Facebook, the company that has made its name and fortune on serving up users' status updates, photos and videos, is all about the muscle of its data center. Facebook co-founder and CEO Mark Zuckerberg said the data center will use 38 per cent less energy and cost 24 per cent less to build - all while delivering the data to users when they want it.

"We're not selling anything today, but we do hope to benefit from this primarily in the area of accelerating innovation," said Frank Frankovsky, director of hardware design at Facebook. "That's the reason we're doing it - to drive efficiency for ourselves and then to benefit others."

Zeus Kerravala, an analyst with the Yankee Group, said the fact that Facebook has enough clout to drive hardware innovation and to design something significant enough to share with the rest of the industry says a lot about how far the company has come from the start-up it was just a few years ago.

"If anybody still doubted the validity of social networking, this kind of takes care of that," he added. "Facebook has so much power that they can now change the direction of computing... Today was a good example of Facebook having clout and getting out there and using it."

Facebook has been coming into its own. Last fall, Zuckerberg and Facebook's inception were the focus of a major motion picture, The Social Network. And just last month, Forbes announced that Zuckerberg and five others involved with Facebook made the magazine's 2011 Billionaires List.

Long eclipsing social networking competitors like MySpace, Facebook moved on to bigger challengers.

Just last fall, industry watchers began casting their attention at a growing competition between Facebook and the biggest Internet company in the world - Google. The fact that the social network had enough muscle and industry clout to take on the likes of Google said something about not only how far it had come, but where people expect it to go.

Fichera said the announcement was proof that Facebook is playing in the same arena as Google.
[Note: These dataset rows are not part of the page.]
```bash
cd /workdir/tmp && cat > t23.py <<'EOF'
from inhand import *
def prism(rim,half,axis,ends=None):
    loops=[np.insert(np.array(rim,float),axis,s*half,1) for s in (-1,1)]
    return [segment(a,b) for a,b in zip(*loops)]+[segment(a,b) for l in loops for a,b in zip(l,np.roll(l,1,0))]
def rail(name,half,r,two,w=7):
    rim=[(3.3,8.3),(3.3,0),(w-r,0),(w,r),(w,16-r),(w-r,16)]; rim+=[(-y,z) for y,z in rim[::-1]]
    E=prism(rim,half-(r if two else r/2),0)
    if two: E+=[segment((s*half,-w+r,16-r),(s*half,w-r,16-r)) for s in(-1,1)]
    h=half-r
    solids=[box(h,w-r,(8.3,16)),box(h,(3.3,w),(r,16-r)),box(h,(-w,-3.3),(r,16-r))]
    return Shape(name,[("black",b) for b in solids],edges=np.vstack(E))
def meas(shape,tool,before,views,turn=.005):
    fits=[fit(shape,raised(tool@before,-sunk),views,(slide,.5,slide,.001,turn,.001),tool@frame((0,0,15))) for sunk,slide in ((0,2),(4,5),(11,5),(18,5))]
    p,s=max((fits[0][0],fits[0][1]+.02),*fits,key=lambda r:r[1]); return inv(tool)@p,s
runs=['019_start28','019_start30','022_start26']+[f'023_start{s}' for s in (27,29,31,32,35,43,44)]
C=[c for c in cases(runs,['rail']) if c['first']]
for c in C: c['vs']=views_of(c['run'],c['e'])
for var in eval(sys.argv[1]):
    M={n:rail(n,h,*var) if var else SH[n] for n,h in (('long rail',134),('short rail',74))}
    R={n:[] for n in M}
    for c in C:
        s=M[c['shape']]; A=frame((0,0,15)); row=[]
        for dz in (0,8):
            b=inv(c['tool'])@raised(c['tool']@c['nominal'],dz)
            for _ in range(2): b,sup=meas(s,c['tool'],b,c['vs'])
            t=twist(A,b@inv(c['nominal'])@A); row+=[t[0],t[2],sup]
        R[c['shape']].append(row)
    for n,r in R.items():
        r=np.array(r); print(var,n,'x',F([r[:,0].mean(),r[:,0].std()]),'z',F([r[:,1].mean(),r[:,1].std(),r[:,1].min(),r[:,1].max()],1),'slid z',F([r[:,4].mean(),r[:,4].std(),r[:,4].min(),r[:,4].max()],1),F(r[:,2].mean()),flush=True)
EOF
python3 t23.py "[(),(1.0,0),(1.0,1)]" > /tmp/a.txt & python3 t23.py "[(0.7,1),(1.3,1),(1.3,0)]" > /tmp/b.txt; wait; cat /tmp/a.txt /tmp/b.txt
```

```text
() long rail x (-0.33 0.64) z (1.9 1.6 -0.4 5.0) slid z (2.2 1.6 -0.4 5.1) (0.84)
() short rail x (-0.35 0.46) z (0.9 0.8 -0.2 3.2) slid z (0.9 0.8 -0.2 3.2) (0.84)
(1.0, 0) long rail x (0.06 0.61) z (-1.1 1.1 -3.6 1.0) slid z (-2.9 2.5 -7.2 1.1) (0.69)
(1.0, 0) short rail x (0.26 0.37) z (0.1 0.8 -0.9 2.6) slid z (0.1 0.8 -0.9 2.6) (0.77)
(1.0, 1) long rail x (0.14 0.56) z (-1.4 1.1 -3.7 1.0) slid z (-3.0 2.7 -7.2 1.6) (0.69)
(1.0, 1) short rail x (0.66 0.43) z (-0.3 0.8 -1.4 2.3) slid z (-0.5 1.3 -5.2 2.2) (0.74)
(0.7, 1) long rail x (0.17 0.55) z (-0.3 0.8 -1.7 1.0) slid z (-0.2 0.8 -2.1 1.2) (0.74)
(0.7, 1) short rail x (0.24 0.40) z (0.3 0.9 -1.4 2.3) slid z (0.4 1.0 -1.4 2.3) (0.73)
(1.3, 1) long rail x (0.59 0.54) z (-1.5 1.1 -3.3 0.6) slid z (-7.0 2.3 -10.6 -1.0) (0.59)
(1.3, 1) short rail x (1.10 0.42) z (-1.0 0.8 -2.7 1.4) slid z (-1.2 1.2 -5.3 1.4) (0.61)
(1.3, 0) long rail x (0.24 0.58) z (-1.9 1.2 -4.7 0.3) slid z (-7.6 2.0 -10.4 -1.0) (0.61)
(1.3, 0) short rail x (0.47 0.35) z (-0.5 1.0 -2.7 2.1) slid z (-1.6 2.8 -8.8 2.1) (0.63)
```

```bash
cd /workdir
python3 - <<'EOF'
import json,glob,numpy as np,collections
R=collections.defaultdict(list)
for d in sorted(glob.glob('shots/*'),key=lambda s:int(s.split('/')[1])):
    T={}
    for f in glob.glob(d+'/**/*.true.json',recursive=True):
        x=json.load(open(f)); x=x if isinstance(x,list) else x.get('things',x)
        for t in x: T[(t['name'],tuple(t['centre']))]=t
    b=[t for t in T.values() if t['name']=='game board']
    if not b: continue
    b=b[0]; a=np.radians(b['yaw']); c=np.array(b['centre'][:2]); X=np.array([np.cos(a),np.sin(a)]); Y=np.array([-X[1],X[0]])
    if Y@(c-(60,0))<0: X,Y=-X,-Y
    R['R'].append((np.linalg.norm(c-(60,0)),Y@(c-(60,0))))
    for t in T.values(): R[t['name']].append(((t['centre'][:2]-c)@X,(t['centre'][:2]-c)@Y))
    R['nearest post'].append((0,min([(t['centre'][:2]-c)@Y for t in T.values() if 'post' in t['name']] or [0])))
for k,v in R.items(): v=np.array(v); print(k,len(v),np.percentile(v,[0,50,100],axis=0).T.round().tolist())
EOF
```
"This is like Facebook saying, 'Hey, everyone thought we were big, but golly, we really are big,'" Fichera added. "There aren't many Web companies driving hardware innovation. That really marks Facebook as being one of the big guys here. Up until now that's only been a Google, Amazon, maybe Yahoo or eBay realm. This says Facebook is a big, big presence on the Web. This is really big."

Sharon Gaudin covers the Internet and Web 2.0, emerging technologies, and desktop and laptop chips for Computerworld. Follow Sharon on Twitter at @sgaudin or subscribe to Sharon's RSS feed. Her e-mail address is sgaudin@computerworld.com.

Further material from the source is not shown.